1000 E Univ Ave, Dept 4307

Bureau of Mines, Rm. 320

Laramie, WY 82071

Phone: (307) 766-5200

Fax: (307) 766-2742

Email: report-it@uwyo.edu

Bystander Intervention

 

Who are Bystanders?click here to leave page rapidly

 

Bystanders are people who witness or see a specific action or event, but aren’t the direct actors in that event.

You are a potential bystander. Everyone is a potential bystander. This includes your friends, your classmates, your family, RA’s, acquaintances, on-lookers, random passers-by, your great aunt Mildred, the president of the chess club, the captain of the swimming team, and pretty much everyone else in the world.

There are different types of bystanders. A bystander may choose to ignore the situation (i.e. passive bystanders), engage in the situation in a way that stops it (i.e. active bystanders), or engage in the situation in a way that exacerbates the situation (i.e. participants)(Adopted from the PreventConnect Wiki)

What is Bystander Intervention?

Bystander intervention, or being an active bystander, is part of being a member of the UW community. We all have an important role in preventing sexual violence when we are confronted with problematic situations. Being an active bystander can include:

  • Speaking out against statements, attitudes, or behavior that may perpetuate a culture endorsing violence as acceptable or inevitable

  • Naming and stopping situations that could lead to a sexual assault

  • Stepping in during a high-risk incident, whether by disruption, distraction, speaking up, or even calling for help so others can step in.

  • Supporting and believing others when they feel uncomfortable or hurt

  • Helping others respond to problematic situations

The goals of bystander intervention are manifold.
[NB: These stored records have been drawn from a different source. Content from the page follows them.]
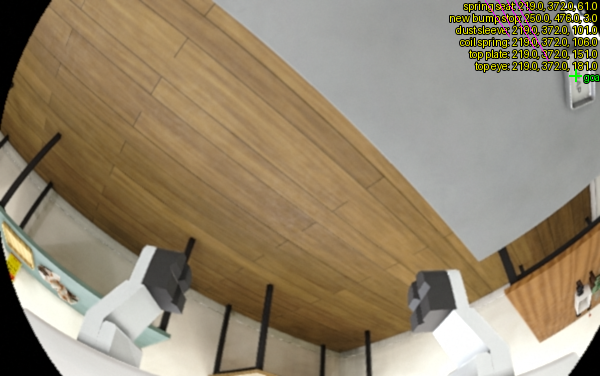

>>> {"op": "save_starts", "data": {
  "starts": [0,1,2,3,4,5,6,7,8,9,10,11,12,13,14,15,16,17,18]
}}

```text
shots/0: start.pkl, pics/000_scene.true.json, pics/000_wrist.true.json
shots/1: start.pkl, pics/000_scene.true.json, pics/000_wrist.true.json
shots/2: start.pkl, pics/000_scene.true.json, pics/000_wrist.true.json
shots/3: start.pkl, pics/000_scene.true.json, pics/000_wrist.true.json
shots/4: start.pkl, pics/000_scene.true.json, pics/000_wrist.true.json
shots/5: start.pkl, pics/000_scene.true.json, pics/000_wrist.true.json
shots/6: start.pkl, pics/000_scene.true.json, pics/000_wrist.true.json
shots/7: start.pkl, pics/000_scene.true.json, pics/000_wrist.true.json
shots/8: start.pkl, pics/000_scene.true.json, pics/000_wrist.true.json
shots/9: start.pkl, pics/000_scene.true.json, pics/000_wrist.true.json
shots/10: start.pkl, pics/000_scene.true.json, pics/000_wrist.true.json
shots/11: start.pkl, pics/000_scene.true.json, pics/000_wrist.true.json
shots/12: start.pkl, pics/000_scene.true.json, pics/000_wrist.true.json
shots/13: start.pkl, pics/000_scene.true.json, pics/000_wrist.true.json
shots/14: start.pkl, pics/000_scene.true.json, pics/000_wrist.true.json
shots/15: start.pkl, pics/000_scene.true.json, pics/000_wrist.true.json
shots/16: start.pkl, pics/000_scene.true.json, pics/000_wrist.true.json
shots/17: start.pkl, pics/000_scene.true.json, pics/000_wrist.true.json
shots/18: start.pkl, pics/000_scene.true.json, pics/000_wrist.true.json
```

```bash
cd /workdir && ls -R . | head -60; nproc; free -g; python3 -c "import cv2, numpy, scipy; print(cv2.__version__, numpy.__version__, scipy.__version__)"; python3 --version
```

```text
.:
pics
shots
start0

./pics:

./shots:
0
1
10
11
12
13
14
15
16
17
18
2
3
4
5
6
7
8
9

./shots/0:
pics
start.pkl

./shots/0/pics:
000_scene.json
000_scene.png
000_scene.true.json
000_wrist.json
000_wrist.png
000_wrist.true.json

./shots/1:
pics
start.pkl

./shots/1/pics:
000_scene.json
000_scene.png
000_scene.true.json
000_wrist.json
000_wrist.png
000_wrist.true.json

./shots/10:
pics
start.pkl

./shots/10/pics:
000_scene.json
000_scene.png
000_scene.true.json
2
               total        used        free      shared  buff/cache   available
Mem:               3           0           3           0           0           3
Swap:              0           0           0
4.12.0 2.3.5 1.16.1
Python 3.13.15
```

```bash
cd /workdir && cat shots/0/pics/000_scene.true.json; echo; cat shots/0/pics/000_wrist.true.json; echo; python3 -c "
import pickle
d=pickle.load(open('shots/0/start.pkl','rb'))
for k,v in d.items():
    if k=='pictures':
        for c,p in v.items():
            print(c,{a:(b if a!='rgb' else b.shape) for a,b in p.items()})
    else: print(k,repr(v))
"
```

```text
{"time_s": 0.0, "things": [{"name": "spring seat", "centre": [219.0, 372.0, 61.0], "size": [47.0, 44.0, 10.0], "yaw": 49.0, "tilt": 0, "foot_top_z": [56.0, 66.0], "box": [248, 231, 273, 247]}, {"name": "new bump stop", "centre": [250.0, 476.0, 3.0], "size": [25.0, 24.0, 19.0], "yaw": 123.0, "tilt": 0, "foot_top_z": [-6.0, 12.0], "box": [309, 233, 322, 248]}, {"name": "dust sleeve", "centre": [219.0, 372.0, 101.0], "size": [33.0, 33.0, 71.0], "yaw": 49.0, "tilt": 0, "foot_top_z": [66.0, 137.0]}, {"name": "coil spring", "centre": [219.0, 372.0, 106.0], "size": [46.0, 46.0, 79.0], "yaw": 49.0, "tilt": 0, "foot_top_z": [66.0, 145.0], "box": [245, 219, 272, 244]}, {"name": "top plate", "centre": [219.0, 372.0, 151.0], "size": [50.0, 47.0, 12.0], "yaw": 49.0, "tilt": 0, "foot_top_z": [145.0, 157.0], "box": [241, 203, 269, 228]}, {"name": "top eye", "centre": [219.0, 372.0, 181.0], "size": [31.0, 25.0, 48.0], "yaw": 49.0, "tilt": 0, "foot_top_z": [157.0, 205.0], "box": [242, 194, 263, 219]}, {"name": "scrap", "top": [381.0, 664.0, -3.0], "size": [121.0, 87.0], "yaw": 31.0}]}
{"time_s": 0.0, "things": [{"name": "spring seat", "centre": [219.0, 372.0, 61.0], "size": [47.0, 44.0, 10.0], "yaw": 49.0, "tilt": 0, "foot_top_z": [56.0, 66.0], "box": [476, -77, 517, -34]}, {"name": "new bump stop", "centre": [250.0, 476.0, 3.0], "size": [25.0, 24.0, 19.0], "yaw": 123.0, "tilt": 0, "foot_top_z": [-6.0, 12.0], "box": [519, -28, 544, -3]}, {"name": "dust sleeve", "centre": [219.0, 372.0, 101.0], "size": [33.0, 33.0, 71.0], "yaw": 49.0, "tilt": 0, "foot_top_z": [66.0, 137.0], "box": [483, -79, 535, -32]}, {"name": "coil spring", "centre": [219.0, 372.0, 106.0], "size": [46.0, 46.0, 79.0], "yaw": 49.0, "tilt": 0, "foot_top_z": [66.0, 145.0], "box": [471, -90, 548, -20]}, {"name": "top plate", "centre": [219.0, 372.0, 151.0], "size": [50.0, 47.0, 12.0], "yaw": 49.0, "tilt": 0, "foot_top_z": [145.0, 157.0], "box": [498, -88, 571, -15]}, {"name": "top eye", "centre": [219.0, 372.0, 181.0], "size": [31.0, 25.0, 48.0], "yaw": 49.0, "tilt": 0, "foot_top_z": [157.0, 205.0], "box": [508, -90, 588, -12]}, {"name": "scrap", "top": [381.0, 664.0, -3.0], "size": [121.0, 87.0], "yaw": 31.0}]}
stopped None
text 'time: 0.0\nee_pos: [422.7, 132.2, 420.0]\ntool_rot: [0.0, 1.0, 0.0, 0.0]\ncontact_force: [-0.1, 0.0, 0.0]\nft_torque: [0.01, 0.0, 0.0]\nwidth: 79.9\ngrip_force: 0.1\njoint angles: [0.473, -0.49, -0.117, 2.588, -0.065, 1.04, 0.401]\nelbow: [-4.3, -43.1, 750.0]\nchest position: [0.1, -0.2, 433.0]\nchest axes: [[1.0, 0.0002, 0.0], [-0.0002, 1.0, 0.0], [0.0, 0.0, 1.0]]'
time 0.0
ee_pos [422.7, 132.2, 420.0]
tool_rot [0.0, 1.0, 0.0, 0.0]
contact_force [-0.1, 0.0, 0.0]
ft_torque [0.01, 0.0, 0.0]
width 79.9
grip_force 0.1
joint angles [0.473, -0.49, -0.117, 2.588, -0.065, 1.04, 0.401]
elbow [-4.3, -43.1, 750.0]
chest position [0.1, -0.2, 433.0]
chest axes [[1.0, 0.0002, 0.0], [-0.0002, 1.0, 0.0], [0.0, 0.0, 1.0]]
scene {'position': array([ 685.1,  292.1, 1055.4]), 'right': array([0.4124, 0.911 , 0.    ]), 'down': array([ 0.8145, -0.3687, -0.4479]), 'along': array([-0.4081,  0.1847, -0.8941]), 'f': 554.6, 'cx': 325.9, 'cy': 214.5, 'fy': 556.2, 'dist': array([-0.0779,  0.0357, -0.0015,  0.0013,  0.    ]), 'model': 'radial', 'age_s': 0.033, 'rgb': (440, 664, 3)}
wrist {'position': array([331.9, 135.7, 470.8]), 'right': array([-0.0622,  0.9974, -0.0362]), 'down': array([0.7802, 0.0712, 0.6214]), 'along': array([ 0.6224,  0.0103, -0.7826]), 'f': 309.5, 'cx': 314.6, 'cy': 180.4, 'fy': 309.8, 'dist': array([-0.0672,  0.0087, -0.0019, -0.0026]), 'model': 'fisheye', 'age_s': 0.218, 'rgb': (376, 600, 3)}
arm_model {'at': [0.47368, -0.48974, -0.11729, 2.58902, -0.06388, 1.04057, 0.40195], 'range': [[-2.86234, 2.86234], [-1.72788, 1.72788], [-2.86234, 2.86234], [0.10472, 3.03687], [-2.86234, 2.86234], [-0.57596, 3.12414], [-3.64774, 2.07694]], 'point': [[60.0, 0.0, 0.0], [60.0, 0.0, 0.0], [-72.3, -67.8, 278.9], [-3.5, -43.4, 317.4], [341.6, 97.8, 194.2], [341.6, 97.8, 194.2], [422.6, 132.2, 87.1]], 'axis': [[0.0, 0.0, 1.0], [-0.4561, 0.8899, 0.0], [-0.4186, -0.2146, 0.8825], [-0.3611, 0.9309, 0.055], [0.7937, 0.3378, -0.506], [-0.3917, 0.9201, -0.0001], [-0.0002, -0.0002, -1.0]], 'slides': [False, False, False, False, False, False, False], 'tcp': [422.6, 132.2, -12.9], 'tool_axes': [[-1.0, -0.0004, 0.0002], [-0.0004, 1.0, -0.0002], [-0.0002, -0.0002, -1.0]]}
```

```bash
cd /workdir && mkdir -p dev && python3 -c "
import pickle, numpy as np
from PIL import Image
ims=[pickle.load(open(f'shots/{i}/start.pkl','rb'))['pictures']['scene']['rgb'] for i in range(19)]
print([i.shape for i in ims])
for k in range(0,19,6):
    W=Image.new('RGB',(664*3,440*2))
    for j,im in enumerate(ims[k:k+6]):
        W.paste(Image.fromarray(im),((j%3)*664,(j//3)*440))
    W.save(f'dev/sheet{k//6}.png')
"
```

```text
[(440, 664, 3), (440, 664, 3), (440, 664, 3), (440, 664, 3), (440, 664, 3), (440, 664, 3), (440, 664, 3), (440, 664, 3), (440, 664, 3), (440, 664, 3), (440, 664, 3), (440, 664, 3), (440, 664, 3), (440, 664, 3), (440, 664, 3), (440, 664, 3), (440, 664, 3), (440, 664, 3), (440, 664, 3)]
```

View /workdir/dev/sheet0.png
While bystanders must ultimately be equipped with skills to be effective and supportive allies before a sexual assault ever takes place, bystanders must also be taught when to intervene and why, as a member of the UW community, we all have a responsibility to derail and interrupt violence and violence-condoning attitudes on campus. Research shows that bystander intervention is a promising practice to help prevent the national public health problem of sexual assault on college campuses.

A typical bystander…

Goes through 5 stages when determining whether or not to act:

  1. Notice the situation

  2. Interpret the situation as requiring intervention

  3. Assume responsibility for intervening

  4. Know how to effectively help/Decide how best to help

  5. Actually intervene in the situation

Being an active bystander does not mean that you should risk your personal safety, or that you need to become a vigilante. There are a range of actions that are appropriate, depending on you and the risky situation at hand. Remember, if you are ever worried for the immediate safety of yourself or others, you can decide to leave the situation and seek outside help – that’s still bystander intervention!

The Ideal Bystander…

  • Approaches everyone as a friend.

  • Is honest and direct whenever possible.

  • Tries to de-escalate the situation before it is a crisis.

  • Avoids using violence as a means of intervention.

  • Refrains from antagonizing or accusatory actions when possible.

  • Asks for help from others present when needed.

  • Knows when to call for professional assistance (EMTs, Police, RAs).

Practical Intervention 101

You should decide how to best intervene based on your own feelings of personal safety. Check out the general strategies below-left to see which feels right to you; and get some ideas of actual intervention moves below-right. You could prevent a sexual assault with just a few words.

General Strategies

Specific Actions

Separate them.

Let them know you’re concerned about what’s going on. Make sure each person makes it home safely by engaging another friend or group of friends ensure everyone’s safe.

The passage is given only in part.